Генрих бросил взгляд из-под локтя Лучиано на столик у противоположной стены. Внимание привлекла дама далеко за пятьдесят, с короткой стрижкой и ухоженным лицом, тяжелым носом и тонкими холодными губами.
Пять ниток крупного жемчуга вокруг шеи призваны были несколько смягчить столь же жесткий, сколь и элегантный образ привлекающей к себе внимание дамы.
— Это Коко Шанель, абсолютная законодательница моды, создательница знаменитых духов «Шанель № 5», — прошептал на ухо Лучиано. — Обычно она к нам с бароном Гансом Гюнтером приезжает, а сегодня вот пожаловала с каким-то невзрачным юным созданием.
Генрих перевел взгляд на «невзрачное создание», увиденное настолько поразило, что он чуть не отказался от десерта.
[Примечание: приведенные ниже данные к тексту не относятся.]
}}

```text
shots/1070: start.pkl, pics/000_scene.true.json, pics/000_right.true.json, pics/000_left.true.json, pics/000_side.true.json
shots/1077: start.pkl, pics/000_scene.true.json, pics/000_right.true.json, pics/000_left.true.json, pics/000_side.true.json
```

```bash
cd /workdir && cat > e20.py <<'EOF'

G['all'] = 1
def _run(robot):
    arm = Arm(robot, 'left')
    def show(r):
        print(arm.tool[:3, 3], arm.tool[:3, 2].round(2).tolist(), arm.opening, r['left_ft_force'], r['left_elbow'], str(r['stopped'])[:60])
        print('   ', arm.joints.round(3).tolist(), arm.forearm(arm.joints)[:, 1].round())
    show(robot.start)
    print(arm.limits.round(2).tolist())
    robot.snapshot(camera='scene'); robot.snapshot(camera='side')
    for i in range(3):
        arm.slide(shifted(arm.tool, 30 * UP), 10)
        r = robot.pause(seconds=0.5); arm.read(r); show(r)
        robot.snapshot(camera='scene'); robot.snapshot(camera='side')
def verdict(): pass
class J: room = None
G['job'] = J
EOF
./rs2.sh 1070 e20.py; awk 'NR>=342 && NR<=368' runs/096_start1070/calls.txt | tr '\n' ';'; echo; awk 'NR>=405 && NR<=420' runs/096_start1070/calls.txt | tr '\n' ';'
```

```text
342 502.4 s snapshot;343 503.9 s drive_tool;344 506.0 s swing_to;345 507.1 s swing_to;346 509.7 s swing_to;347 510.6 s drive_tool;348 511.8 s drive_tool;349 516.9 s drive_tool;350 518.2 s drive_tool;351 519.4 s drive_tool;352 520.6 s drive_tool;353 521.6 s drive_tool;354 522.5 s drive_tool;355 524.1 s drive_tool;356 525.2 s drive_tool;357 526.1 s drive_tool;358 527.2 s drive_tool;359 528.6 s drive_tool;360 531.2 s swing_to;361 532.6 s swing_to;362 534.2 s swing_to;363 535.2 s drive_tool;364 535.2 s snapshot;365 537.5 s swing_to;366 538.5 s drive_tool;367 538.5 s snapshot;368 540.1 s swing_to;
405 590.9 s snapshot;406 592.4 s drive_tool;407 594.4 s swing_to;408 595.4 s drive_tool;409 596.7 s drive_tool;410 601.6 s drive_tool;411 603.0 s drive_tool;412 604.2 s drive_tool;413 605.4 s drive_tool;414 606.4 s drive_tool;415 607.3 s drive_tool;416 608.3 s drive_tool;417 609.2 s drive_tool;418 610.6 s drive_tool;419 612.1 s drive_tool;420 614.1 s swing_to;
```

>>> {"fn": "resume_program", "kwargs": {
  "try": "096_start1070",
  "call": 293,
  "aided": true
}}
На фоне эффектной француженки могущественный и весьма успешный руководитель контрразведки Рейха, штандартенфюрер СС Вальтер Шелленберг в штатском платье выглядел не по чину жалким, почти тщедушным, и это, несмотря на изрядное количество фурнитуры, подложенной под плечи и прочие элементы конструкции его пиджака. Генриху приходилось видеть его в униформе, и теперь нельзя было не признать, что оптически это были два разных человека.
«А ведь Шелленберг — отнюдь не худший вариант, — продолжал рассуждать про себя Генрих, — снимите, к примеру, мундир и галифе с Геббельса, и вы испытаете слезливую жалость. Национал-партийцы уже сегодня должны на собственные деньги воздвигнуть памятник модельеру, который так искусно сумел преобразить их тела и души в глазах народа».
— Скажите, Лучиано, а нет ли возможности нам оказаться в курсе диалога «жемчужной королевы» и ее собеседника?